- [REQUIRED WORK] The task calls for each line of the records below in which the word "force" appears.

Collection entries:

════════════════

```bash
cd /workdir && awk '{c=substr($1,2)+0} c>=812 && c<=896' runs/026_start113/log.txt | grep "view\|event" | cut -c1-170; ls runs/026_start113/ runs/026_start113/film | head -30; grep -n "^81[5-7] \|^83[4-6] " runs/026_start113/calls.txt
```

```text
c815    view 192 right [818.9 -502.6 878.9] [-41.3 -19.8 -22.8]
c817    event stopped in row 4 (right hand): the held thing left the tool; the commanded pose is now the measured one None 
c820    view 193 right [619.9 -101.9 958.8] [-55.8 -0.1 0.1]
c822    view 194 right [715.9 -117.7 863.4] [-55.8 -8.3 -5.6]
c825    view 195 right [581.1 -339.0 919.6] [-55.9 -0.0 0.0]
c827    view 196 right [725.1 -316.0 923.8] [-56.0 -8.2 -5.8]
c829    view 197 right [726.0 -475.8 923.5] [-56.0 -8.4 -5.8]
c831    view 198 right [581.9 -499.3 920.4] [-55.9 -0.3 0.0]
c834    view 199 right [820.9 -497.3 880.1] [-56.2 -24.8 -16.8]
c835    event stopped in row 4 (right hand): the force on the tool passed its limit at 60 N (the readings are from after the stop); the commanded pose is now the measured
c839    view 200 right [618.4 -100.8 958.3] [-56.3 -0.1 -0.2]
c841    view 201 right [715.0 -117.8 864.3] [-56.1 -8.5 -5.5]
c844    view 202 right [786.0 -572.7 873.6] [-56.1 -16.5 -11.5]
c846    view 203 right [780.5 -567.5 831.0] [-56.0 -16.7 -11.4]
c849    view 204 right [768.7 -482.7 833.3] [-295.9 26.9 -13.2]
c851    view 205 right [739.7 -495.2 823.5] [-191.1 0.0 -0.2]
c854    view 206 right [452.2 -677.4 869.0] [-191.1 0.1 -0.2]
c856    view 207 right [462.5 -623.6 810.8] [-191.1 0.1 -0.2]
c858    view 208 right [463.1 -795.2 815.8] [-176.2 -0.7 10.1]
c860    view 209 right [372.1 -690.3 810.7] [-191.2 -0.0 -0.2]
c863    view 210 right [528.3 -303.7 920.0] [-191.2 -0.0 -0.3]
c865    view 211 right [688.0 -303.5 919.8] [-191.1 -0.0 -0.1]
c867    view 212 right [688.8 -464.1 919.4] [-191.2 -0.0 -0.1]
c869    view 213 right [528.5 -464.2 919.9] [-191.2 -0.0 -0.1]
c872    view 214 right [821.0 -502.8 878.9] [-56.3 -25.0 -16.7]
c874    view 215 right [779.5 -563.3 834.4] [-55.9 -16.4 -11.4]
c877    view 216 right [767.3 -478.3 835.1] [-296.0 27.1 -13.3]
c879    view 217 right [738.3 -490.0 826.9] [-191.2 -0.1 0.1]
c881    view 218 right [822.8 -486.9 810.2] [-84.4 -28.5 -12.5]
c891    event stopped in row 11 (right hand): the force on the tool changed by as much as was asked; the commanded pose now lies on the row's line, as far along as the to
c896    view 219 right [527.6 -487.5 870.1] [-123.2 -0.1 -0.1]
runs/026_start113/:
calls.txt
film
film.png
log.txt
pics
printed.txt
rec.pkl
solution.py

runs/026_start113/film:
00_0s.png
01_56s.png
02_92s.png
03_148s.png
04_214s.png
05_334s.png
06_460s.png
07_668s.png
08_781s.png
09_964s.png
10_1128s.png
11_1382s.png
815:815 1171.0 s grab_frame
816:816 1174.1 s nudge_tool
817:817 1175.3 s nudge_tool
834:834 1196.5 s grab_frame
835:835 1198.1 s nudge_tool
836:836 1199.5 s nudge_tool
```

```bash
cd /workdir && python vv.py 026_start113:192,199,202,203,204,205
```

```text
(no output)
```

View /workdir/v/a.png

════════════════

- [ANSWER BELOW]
c835    event stopped in row 4 (right hand): the force on the tool passed its limit at 60 N (the readings are from after the stop); the commanded pose is now the measured
c891    event stopped in row 11 (right hand): the force on the tool changed by as much as was asked; the commanded pose now lies on the row's line, as far along as the to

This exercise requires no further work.